We need fundamental court reform in the United States. The class-action lawsuits and the tort system drive up costs for all large manufacturers, in particular people making sensitive and groundbreaking innovative products. We have the most expensive tort system in the world. I know there are people on the other side of the aisle from me in politics who find that untouchable. You can’t raise that issue, because it affects their basic support base. But, if we want to talk about real relief and pricing from the general public, we need to talk about court and tort reform and we need to be honest about it.

We need to talk about speed-to-market reforms. We need to take a look at what part of FDA testing really is efficacious and makes sense and which part slows our speed to market. We need to have that done, though, by researchers who aren’t being politically pressured. Some drugs obviously should be moved to market faster if they’re lifesaving and the risks are worth shortening the process. Other countries bring pharmaceutical inventions to market faster and we need to see if they’ve discovered some shortcuts that would reduce the unnecessary costs we have imposed on our pharmaceutical research companies.

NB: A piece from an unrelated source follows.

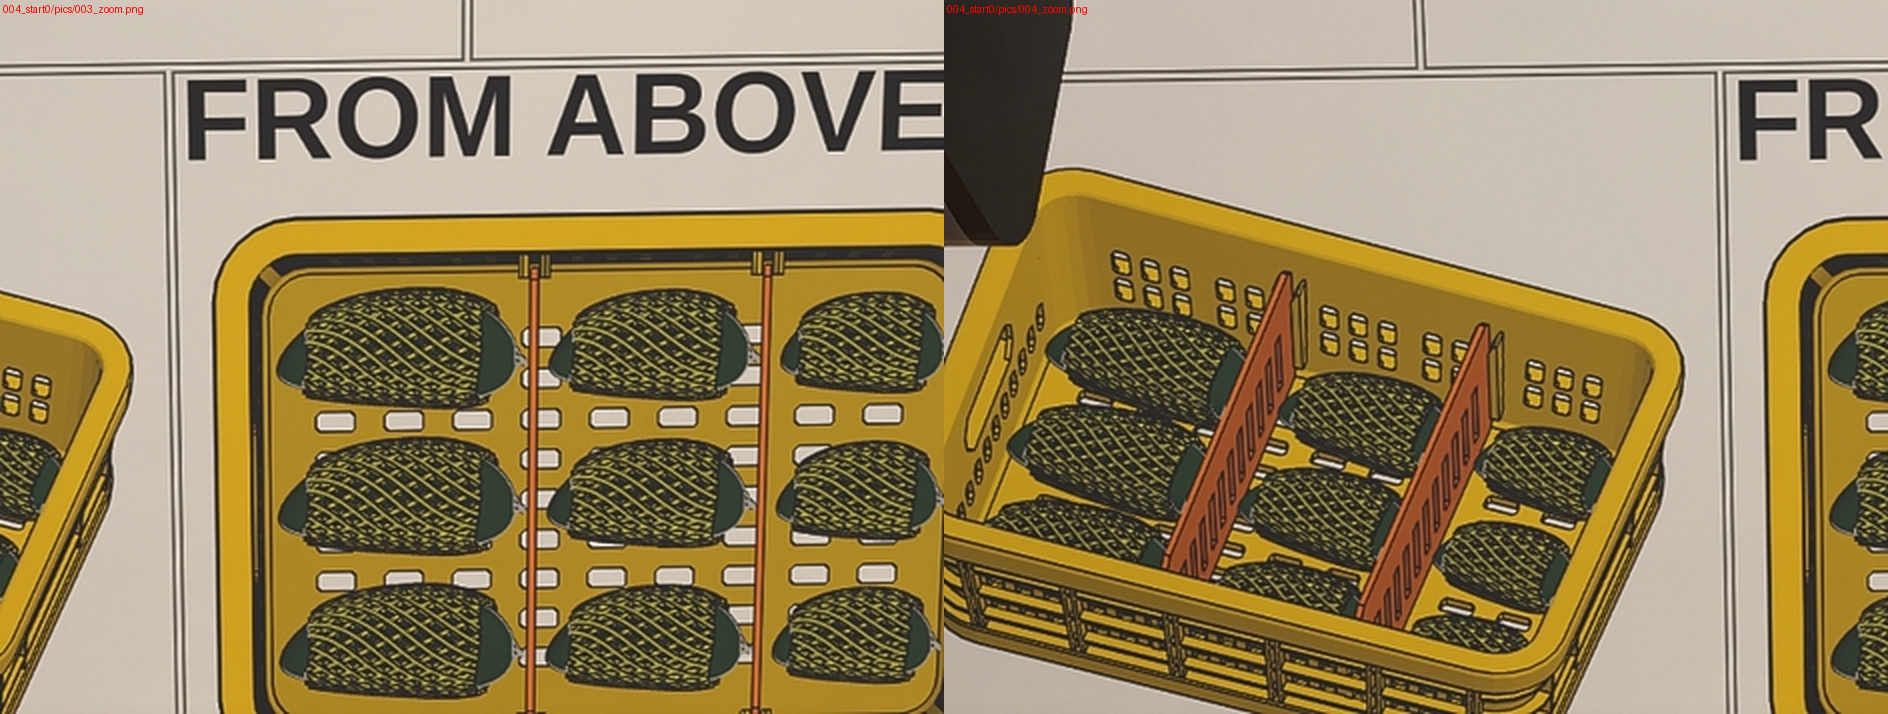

We need to be honest about taking a look at utilization review. Something like 75 percent of all Ritalin prescribed in the world is prescribed in the United States. We are a country that has to face up to the fact that if we’re going to use 75 percent of the world’s pharmaceuticals, we’re going to pay for at least 75 percent of the world’s pharmaceuticals.

I have been witness to state agencies refusing to turn over records for industry-requested efforts to take a look at utilization review. We have people in the Medicaid system who are now receiving seven, eight, nine, and ten prescriptions each month. In some cases that may be entirely appropriate, but it ought to also be entirely appropriate to make sure a practitioner who understands the interactions of pharmaceuticals is looking at that cocktail mix of pharmaceuticals they’re taking to make sure we don’t have two or three medical providers prescribing conflicting drug regimes. So governments, like our state, that want to lower spending ought to be taking a hard look at the utilization review.

We, in state and federal government, need to take a look at means-tested support. We need to make sure pharmaceuticals are accessible to people in the United States who have problems affording them. We need to stay committed to that. And we need better regulation of our wholesale market. We need to make sure people purchasing drugs for use in hospice and nursing-home care are not reselling those drugs in the marketplace and putting the safety of that system at risk.

And we need a more fundamental effort at generic awareness. Much of the individual consumer’s drug bills can be affected if they take a hard look at generic alternatives. Those are real solutions to a real problem that do not undercut our opportunity to have future innovations.

Most of all, we have to encourage consumers to be responsible about their health care. There is no quick fix on the Web. If the drug’s not prescribed, you ought not to be ordering it. We ought not to encourage people to self-medicate. We’re seeing more and more abuses of that. There are people on the Internet willing to prey on Americans’ desire to find the pill that solves all their problems. And that’s fundamentally a flaw we have in our society.

I think we need to be very cautious and when we move public policy that we’re honest about the value of intellectual property, that we care enough about what research means to future generations, and that we ought to be very deliberate in our efforts to improve the situation on pharmaceutical drugs. We also need to keep it in perspective. It is not a solution to the state budget any more than the Illinois lottery was or riverboat gaming was. So, to hide behind that in the political atmosphere the state is in today, and saying Canadian-style prices would solve Illinois’ problem, is untrue. We need to be committed to making sure we do the right things.


Sen. Steve Rauschenberger has represented Illinois’ 22nd Senate District since 1992 and currently serves as Assistant Minority Leader. He received his bachelor’s degree in business administration from the College of William & Mary.